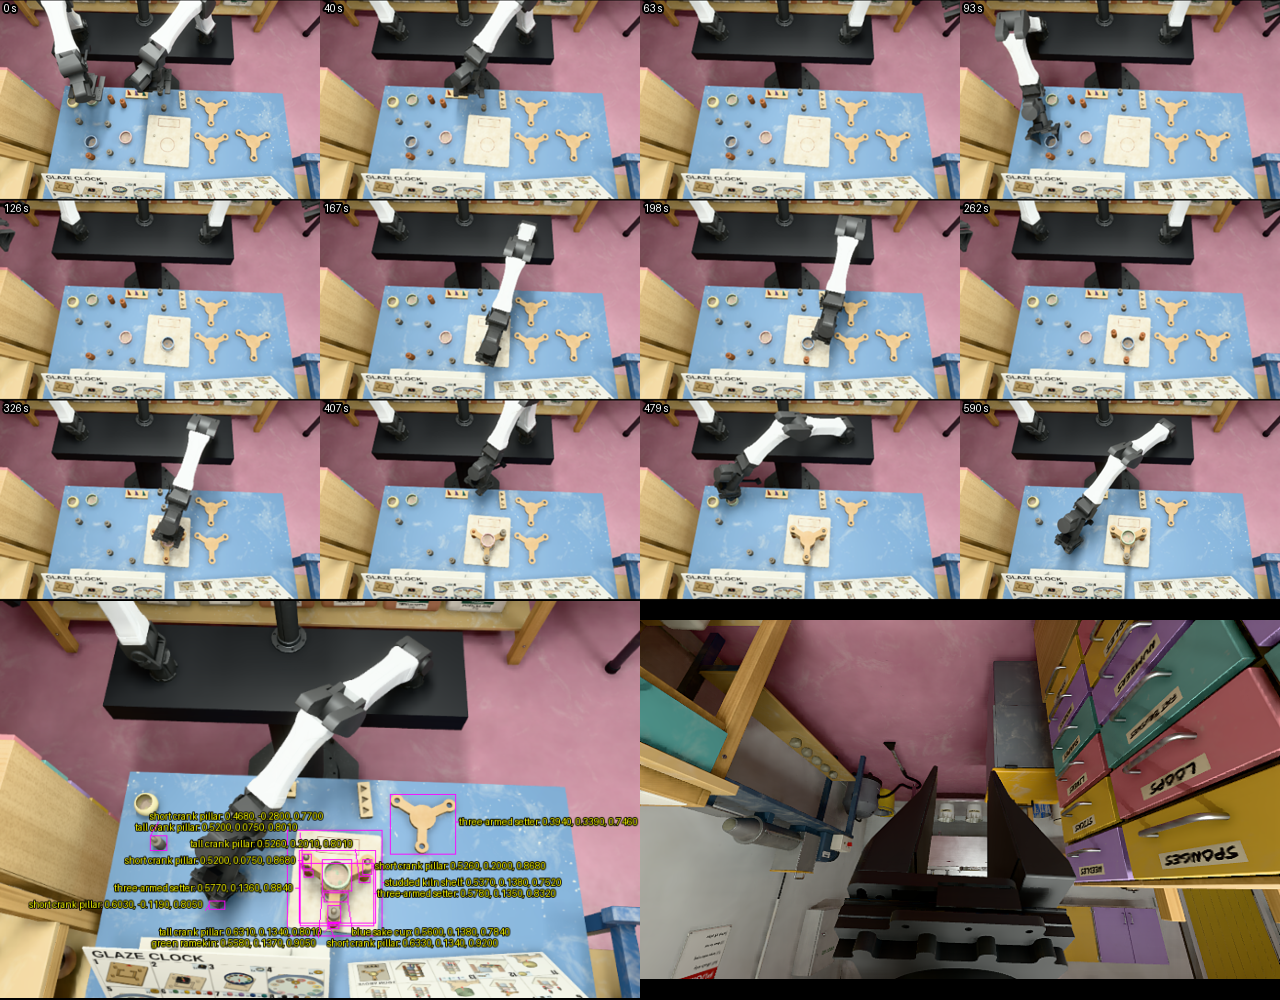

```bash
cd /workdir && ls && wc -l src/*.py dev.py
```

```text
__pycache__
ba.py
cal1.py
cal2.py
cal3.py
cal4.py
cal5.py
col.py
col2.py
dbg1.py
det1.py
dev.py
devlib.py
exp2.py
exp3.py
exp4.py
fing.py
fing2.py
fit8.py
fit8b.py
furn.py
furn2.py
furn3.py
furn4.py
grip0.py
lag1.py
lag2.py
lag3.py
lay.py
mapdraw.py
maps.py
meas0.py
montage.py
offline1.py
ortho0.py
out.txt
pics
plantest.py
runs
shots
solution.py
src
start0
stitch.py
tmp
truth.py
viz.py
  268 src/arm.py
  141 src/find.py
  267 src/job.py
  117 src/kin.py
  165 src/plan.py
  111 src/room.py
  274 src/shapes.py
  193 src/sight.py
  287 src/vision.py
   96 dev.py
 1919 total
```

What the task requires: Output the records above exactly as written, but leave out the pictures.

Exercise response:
```bash
cd /workdir && ls && wc -l src/*.py dev.py
```

```text
__pycache__
ba.py
cal1.py
cal2.py
cal3.py
cal4.py
cal5.py
col.py
col2.py
dbg1.py
det1.py
dev.py
devlib.py
exp2.py
exp3.py
exp4.py
fing.py
fing2.py
fit8.py
fit8b.py
furn.py
furn2.py
furn3.py
furn4.py
grip0.py
lag1.py
lag2.py
lag3.py
lay.py
mapdraw.py
maps.py
meas0.py
montage.py
offline1.py
ortho0.py
out.txt
pics
plantest.py
runs
shots
solution.py
src
start0
stitch.py
tmp
truth.py
viz.py
  268 src/arm.py
  141 src/find.py
  267 src/job.py
  117 src/kin.py
  165 src/plan.py
  111 src/room.py
  274 src/shapes.py
  193 src/sight.py
  287 src/vision.py
   96 dev.py
 1919 total
```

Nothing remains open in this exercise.